De raad ging daarmee met een uiterst kleine meerderheid voorbij aan het standpunt van burgemeester en wethouders. Die wilden de Halifax en de inzittenden zestig jaar na de crash met rust laten.
De berging vindt plaats op verzoek van de vorig jaar opgerichte Stichting Berging Halifax en nabestaanden van de zeven omgekomen militairen. Zij vinden dat de mannen een plaats op een begraafplaats verdienen. Tegenstanders van de berging zijn van mening dat de mannen hun graf in de polder hebben en dat hun lichamen met rust gelaten moeten worden.
Burgemeester Hellegers van Werkendam zei dat zowel tien als vijf jaar geleden de berging ook al in de gemeenteraad aan de orde is geweest.
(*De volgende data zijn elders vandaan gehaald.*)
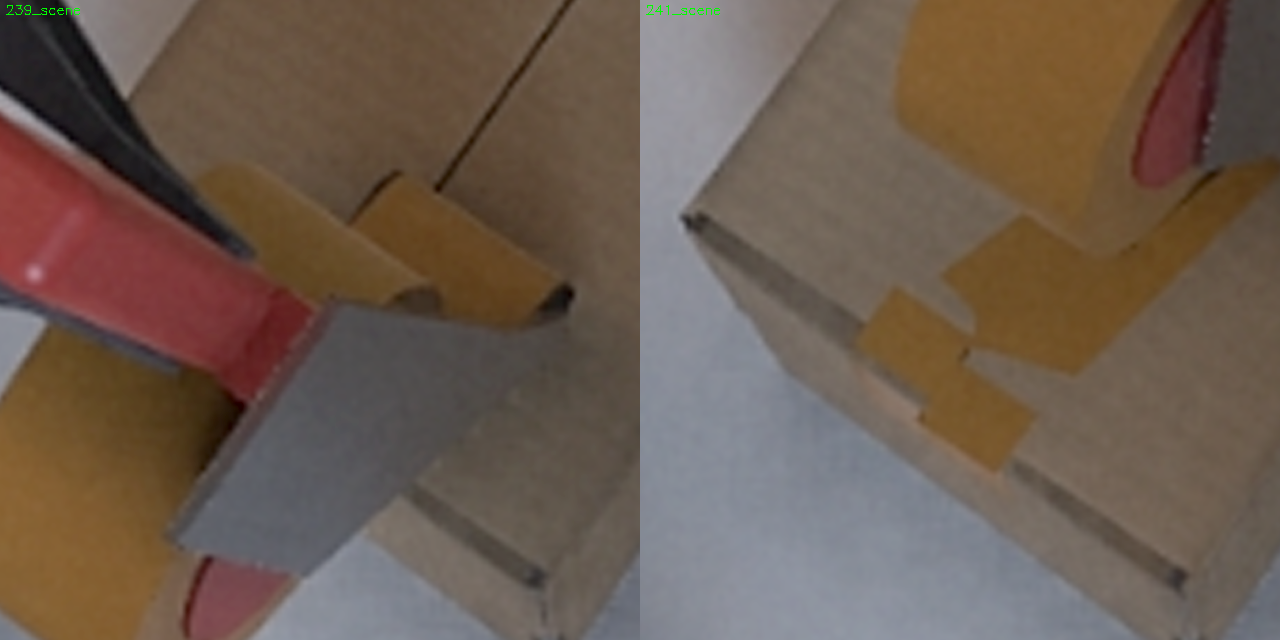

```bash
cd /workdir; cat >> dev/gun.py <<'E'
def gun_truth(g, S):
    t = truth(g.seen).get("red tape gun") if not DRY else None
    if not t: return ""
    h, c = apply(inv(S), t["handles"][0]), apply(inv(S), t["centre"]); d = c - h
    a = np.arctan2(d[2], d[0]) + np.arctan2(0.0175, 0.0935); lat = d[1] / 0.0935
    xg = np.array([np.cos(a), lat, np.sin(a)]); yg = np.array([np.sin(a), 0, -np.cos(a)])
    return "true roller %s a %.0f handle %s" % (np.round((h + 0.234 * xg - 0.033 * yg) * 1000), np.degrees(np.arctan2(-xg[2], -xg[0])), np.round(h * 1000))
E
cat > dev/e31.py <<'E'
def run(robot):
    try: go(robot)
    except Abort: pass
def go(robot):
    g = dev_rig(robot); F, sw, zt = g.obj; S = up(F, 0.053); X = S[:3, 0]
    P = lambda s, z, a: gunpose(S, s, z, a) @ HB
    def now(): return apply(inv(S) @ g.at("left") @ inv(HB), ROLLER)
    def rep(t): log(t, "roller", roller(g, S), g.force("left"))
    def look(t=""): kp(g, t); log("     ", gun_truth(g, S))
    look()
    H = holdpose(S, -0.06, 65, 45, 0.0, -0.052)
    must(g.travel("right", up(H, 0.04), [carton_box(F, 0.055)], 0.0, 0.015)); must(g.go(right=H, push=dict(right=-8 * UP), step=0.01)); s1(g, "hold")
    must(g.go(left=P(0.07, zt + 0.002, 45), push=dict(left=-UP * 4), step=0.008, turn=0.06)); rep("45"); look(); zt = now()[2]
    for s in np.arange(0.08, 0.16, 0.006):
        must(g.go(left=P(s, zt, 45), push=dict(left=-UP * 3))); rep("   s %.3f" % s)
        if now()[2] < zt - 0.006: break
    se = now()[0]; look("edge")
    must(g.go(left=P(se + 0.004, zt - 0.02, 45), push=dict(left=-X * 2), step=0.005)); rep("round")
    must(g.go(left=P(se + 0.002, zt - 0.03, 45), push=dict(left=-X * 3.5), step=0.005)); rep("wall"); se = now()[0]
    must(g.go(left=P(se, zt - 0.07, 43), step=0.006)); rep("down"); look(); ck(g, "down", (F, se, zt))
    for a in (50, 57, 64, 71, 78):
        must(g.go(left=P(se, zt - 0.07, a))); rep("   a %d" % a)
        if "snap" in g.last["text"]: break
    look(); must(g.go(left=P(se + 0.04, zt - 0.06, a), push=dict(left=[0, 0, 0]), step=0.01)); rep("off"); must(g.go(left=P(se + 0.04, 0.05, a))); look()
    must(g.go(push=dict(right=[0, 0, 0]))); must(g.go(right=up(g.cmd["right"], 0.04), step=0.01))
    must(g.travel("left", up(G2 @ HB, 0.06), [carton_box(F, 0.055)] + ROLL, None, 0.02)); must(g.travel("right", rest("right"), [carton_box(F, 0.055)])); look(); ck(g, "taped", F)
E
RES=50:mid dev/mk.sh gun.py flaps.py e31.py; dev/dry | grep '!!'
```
Toen was er weinig animo voor. Sinds drie jaar staat er op de plaats waar de bommenwerper ligt een herdenkingsbord. ?Daarmee was voor ons eigenlijk het boek gesloten?, aldus Hellegers.
Het bergen van de Halifax is geen eenvoudig karwei in verband met de mogelijke aanwezigheid van explosieven en brandstofresten. De kosten van de operatie komen voor een groot deel voor rekening van de gemeente Werkendam. Het Rijk draagt wel bij, maar heeft een vast bedrag per jaar voor dergelijke bergingsoperaties beschikbaar. Hoe groter het aantal aanvragen, des te lager de bijdrage.
De gemeente Werkendam rekent erop dat ze ongeveer 250.000 euro moet betalen. De Stichting Berging Halifax heeft toegezegd daarvan 25.000 euro voor zijn rekening te nemen. ?Zodra het geld binnen is, gaan we beginnen?, aldus de burgemeester.
De Halifax-bommenwerper was in mei 1944 met 431 andere gevechtsvliegtuigen onderweg vanuit Engeland voor een aanval op spoorwegemplacementen bij Aken. Bij Hank werd het vliegtuig door de Duitsers uit de lucht geschoten. Twee van de zeven inzittenden konden worden geborgen en zijn begraven in Oosterhout. Later werden zij herbegraven op de militaire begraafplaats Jonkerbos in Nijmegen.